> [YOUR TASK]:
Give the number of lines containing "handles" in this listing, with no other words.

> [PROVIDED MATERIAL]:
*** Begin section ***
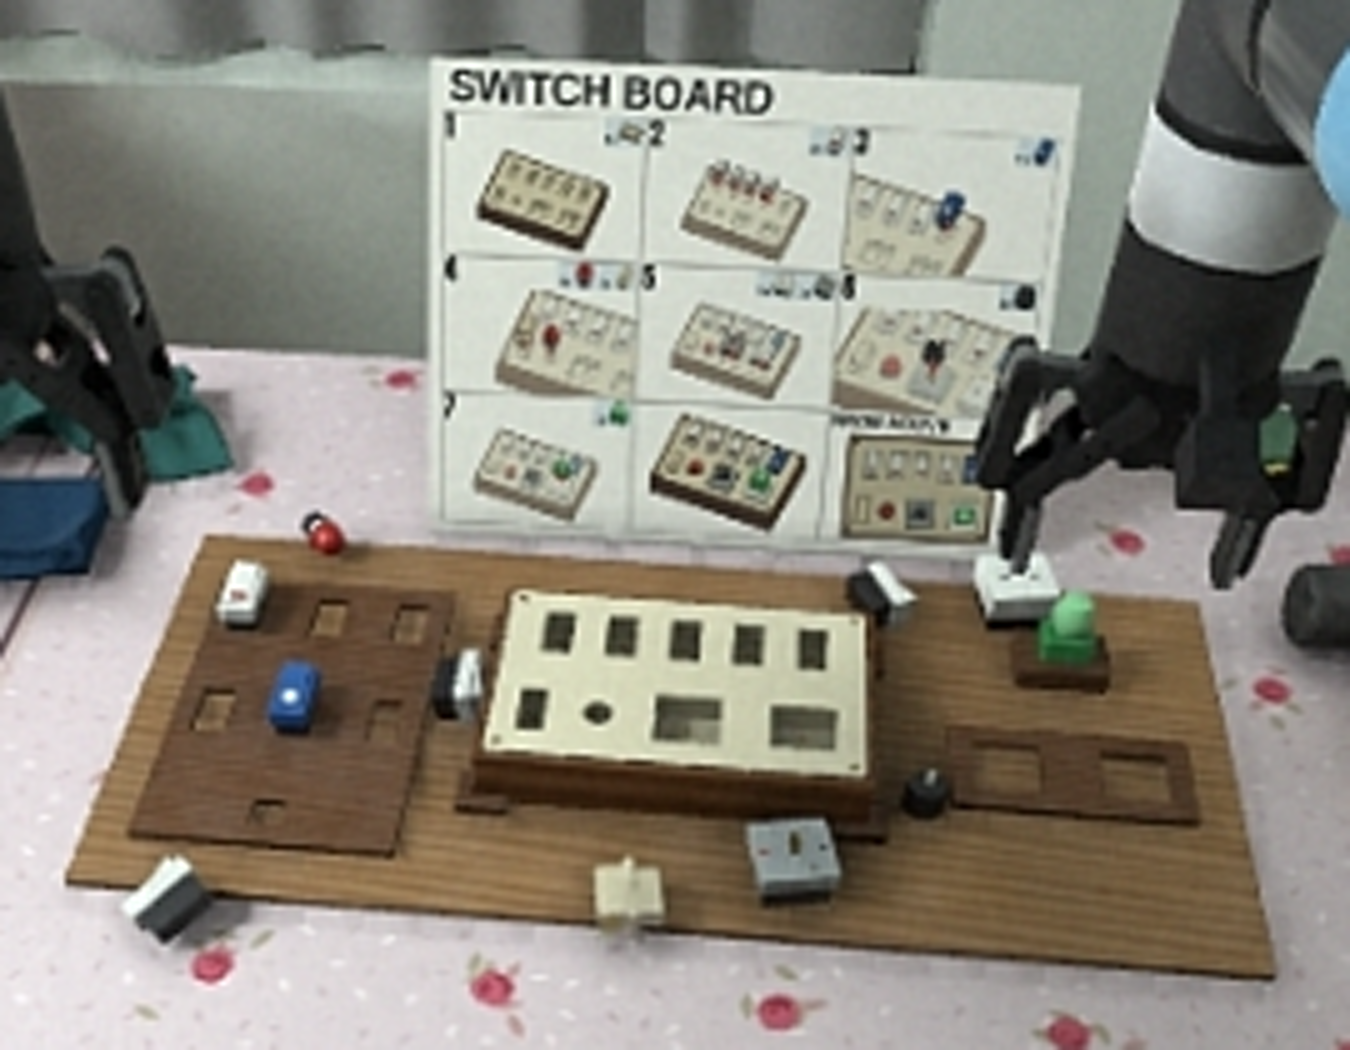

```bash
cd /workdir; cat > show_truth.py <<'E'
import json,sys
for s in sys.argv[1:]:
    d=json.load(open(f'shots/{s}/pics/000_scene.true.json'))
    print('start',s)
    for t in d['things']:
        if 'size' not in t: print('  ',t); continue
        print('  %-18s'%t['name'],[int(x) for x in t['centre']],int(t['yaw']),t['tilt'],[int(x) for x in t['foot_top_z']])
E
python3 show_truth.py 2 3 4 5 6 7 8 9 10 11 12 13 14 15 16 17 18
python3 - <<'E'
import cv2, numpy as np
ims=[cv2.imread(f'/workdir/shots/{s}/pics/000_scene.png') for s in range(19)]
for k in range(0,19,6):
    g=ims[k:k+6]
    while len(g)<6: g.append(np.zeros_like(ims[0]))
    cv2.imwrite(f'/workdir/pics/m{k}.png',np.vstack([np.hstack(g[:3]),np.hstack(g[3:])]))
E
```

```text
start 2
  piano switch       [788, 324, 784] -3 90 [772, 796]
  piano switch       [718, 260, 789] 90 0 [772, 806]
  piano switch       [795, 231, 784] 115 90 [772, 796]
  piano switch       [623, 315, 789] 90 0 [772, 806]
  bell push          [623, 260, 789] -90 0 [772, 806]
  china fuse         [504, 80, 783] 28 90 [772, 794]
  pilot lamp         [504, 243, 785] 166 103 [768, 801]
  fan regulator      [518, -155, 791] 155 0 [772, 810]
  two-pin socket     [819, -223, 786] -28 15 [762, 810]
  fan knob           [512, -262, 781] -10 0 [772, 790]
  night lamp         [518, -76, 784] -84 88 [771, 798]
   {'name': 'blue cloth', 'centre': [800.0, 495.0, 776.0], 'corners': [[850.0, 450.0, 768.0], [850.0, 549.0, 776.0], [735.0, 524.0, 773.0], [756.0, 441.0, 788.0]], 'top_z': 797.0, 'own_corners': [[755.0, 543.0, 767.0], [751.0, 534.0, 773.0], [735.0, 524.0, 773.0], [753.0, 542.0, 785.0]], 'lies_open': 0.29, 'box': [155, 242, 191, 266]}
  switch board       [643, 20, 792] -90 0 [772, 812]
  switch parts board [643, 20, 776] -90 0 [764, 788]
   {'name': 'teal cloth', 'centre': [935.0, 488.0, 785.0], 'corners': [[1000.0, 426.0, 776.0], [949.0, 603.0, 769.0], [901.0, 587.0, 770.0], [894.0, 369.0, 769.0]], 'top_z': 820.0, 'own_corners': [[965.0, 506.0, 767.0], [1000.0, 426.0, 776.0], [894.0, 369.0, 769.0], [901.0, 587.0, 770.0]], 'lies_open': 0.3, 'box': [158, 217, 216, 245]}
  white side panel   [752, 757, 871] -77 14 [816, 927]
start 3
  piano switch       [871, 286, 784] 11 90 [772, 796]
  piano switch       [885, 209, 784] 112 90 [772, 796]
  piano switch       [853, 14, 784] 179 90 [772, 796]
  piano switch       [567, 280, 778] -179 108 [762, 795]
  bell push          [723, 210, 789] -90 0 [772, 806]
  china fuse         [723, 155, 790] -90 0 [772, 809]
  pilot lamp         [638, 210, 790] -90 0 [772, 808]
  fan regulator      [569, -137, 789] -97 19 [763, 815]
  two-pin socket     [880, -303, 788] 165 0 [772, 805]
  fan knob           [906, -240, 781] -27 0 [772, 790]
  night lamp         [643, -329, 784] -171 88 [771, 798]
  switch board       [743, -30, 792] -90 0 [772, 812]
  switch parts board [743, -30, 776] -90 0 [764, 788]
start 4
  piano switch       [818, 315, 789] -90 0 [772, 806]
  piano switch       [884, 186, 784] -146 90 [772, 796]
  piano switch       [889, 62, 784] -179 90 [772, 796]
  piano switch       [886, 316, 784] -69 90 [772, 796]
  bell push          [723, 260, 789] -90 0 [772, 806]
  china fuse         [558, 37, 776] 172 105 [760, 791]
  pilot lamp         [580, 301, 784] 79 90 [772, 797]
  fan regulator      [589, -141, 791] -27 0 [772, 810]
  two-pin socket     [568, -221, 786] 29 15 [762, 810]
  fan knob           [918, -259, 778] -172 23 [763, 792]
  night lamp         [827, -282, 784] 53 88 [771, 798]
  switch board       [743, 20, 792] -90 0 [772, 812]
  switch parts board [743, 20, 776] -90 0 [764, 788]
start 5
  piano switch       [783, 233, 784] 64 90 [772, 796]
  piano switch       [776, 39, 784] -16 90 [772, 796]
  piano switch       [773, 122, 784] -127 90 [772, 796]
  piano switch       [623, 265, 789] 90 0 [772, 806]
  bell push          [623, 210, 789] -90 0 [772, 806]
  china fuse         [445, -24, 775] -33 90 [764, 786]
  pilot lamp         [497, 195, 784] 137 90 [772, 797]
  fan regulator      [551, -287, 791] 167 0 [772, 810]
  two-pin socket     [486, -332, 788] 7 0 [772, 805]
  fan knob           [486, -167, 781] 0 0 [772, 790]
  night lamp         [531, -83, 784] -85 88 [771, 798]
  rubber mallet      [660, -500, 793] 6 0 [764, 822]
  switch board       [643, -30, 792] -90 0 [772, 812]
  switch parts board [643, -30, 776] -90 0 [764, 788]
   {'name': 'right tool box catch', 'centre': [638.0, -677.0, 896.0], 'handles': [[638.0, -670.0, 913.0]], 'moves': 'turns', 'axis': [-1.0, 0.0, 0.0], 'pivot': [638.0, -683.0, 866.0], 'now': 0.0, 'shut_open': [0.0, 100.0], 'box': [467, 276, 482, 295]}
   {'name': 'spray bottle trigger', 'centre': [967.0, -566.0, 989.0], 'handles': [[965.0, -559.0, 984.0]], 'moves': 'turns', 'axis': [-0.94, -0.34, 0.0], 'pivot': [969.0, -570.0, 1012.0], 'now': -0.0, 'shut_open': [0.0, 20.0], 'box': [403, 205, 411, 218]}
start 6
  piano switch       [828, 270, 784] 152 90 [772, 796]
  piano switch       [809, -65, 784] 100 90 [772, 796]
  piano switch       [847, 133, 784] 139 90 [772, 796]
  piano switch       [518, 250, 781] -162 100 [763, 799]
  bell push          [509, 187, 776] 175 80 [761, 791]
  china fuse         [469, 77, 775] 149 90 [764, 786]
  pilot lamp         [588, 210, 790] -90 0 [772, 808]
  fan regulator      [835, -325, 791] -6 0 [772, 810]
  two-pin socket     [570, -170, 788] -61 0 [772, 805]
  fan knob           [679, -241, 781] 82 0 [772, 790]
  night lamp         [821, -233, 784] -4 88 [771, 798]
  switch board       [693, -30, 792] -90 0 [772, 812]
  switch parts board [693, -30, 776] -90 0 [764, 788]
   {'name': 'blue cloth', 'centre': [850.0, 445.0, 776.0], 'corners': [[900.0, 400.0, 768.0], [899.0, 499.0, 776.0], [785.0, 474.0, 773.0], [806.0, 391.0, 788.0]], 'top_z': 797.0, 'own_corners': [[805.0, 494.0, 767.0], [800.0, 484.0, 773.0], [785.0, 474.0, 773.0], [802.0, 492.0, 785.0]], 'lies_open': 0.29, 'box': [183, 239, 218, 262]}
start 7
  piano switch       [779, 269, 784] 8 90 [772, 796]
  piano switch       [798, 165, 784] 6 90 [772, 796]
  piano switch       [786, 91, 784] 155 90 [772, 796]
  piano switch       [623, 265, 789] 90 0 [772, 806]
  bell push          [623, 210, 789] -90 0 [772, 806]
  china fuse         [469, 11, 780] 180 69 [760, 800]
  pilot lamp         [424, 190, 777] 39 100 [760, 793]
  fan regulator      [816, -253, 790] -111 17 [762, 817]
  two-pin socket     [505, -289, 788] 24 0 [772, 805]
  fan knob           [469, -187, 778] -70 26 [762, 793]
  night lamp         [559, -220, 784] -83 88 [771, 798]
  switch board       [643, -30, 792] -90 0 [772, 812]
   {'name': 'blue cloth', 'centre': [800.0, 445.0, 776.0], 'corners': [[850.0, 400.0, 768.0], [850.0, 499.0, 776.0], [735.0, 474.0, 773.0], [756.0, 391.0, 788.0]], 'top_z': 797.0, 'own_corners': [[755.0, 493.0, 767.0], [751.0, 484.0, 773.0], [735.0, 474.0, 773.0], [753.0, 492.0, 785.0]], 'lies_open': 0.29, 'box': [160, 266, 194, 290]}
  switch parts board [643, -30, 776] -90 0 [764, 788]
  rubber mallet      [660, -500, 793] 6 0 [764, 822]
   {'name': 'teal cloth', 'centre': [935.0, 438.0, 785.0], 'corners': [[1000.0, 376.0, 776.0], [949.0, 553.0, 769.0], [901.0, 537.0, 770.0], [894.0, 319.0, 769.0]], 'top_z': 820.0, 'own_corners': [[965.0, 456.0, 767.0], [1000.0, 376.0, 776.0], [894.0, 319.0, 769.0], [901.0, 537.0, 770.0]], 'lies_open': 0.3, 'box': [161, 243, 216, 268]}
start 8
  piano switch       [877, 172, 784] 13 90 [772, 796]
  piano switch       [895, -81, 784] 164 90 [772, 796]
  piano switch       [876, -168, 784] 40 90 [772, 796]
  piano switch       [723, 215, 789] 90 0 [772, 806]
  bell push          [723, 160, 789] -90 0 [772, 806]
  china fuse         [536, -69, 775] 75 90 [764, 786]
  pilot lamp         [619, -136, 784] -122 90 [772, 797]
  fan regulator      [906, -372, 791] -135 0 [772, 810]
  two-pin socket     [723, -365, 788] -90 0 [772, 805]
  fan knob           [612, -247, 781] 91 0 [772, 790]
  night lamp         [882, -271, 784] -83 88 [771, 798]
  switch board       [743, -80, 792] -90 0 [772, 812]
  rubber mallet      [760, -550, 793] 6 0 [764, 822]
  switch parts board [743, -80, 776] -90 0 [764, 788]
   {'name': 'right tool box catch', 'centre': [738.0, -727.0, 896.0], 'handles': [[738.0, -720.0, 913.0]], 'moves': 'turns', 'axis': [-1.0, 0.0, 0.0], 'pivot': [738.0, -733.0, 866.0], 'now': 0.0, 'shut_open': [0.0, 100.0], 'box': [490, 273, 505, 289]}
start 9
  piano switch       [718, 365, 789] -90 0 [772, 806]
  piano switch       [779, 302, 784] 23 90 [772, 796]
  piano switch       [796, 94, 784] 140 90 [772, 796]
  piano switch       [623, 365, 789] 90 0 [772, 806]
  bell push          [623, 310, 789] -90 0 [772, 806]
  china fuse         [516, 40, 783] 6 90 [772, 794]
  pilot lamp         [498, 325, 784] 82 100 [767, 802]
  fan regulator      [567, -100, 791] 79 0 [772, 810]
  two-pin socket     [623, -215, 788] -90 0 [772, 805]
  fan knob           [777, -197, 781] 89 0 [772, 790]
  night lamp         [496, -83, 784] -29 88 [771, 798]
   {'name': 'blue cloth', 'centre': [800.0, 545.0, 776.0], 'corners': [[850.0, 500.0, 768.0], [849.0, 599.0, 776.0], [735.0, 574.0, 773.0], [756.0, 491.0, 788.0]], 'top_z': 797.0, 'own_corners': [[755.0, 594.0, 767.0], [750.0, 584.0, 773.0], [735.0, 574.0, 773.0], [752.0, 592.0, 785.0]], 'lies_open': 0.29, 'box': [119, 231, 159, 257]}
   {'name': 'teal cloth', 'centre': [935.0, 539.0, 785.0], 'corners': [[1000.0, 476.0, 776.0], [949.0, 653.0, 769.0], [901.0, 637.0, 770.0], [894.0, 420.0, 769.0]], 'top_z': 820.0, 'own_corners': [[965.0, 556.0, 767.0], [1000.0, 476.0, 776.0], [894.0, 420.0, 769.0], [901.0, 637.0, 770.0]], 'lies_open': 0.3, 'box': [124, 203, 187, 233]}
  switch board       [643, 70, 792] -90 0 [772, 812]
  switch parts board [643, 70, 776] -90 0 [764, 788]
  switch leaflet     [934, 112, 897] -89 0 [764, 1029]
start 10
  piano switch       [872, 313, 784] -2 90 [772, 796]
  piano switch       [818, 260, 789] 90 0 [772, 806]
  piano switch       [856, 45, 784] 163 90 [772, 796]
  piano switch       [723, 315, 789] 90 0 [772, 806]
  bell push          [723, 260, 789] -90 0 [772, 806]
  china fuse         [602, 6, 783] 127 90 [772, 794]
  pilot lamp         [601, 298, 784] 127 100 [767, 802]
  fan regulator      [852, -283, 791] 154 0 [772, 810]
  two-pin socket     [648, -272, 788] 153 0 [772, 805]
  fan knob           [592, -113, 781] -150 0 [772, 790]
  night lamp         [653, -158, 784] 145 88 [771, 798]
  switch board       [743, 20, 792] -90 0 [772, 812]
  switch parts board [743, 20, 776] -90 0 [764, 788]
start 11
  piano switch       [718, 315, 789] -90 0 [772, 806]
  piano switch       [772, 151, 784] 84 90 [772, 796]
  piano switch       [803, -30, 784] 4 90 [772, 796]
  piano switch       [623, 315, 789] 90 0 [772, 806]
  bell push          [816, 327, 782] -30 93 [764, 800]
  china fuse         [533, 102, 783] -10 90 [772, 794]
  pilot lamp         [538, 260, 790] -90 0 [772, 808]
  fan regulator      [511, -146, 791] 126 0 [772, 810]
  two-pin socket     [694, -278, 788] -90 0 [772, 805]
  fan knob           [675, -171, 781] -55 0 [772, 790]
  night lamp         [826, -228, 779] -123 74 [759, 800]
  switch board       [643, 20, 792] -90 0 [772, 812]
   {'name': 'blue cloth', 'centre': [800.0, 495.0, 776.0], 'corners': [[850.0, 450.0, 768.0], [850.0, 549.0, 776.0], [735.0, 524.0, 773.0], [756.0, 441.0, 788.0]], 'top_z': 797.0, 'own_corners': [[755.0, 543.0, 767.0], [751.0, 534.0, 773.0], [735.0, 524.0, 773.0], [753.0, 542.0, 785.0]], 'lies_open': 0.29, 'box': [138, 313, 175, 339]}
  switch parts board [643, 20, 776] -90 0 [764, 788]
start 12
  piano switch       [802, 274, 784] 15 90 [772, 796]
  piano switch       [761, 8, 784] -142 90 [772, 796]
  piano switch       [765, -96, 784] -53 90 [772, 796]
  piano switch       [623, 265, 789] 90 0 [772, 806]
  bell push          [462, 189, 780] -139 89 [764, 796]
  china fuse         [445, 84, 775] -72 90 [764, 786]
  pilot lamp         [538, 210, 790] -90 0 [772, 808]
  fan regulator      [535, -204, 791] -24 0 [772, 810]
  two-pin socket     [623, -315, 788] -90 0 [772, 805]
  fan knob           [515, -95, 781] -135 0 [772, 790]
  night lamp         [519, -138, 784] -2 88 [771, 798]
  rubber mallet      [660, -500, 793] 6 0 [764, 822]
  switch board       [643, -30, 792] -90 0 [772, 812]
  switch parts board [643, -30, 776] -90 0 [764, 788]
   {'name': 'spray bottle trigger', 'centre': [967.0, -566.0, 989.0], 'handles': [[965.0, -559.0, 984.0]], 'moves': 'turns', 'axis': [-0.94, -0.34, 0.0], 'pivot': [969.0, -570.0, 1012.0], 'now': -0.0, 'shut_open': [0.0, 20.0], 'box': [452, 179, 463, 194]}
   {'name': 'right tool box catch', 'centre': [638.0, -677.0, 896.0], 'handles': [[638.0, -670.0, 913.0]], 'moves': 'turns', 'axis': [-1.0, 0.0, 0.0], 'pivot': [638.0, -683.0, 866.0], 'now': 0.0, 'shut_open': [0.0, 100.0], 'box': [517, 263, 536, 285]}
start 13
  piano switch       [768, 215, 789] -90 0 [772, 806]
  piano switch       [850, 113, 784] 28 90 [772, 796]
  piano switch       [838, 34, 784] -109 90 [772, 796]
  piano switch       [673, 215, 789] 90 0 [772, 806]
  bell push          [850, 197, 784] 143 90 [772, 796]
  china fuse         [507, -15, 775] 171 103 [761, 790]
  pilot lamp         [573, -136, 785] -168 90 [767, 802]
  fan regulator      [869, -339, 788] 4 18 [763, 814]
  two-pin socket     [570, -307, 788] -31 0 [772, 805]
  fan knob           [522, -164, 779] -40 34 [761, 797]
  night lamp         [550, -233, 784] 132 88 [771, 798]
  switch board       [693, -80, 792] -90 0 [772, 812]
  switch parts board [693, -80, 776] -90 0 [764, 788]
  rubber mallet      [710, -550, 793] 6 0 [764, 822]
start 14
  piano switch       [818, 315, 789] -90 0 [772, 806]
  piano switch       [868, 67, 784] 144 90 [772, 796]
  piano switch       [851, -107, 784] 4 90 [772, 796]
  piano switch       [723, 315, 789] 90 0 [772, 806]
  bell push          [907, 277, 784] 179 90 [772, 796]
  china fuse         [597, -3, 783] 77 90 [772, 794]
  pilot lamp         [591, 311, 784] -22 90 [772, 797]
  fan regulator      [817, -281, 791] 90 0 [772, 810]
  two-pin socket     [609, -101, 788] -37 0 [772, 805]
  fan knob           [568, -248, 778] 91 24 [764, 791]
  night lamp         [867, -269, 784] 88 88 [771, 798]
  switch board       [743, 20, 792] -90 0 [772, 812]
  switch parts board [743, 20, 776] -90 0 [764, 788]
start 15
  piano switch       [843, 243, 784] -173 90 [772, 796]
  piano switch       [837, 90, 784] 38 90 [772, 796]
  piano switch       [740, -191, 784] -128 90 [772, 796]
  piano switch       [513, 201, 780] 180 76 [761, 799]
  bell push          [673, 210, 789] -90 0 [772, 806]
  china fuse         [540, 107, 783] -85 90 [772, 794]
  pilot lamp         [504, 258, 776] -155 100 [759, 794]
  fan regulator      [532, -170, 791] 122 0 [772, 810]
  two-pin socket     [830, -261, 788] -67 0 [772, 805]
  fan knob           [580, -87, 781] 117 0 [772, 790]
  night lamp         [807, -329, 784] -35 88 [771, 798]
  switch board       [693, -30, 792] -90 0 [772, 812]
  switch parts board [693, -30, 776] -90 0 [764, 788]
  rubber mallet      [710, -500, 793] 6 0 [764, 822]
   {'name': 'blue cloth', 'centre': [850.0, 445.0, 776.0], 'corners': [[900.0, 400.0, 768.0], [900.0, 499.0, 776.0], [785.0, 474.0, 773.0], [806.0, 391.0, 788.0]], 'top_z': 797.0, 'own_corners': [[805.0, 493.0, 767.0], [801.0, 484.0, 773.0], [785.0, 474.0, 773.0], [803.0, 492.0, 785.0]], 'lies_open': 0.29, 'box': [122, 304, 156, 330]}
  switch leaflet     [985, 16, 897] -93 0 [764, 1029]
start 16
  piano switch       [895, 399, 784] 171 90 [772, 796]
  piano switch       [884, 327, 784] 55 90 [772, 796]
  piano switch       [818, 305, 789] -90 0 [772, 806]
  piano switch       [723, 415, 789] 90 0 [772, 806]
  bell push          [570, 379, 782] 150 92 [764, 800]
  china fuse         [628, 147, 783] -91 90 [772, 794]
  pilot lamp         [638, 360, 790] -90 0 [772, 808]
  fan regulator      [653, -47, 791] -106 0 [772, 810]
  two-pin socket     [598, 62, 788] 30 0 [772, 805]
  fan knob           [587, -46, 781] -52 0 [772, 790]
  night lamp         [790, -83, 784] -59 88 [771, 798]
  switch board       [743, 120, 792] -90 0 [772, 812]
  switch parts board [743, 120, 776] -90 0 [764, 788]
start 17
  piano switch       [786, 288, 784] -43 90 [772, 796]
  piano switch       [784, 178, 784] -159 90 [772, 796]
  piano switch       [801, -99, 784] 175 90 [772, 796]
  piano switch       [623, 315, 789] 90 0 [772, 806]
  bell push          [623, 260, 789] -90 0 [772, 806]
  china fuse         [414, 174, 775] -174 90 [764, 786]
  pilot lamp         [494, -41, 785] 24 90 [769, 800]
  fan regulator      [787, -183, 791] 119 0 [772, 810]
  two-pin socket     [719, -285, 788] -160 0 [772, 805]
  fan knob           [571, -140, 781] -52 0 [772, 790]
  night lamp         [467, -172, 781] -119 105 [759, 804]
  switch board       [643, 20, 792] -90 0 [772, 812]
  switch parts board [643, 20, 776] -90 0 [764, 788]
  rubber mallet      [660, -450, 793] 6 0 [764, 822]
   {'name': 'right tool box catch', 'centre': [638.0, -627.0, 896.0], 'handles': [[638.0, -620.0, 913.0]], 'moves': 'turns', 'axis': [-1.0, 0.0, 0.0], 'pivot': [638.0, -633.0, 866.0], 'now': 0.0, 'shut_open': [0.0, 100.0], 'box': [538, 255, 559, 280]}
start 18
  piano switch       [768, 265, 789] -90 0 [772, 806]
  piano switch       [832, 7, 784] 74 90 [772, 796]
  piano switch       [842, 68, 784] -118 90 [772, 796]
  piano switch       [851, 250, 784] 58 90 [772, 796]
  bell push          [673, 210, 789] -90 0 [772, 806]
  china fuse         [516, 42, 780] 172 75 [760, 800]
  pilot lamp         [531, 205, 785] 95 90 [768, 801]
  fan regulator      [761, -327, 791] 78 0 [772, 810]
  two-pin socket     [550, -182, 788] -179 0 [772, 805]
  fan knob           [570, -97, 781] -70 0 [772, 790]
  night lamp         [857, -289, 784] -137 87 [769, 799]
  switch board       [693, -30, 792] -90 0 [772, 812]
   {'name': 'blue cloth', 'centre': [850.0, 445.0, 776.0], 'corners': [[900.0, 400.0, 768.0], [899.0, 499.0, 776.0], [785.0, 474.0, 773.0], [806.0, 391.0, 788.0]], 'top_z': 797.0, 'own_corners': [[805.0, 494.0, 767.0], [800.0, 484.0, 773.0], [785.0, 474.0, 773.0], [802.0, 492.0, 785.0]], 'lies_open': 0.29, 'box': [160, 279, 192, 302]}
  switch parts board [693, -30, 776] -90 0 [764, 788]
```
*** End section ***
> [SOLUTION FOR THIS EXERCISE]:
6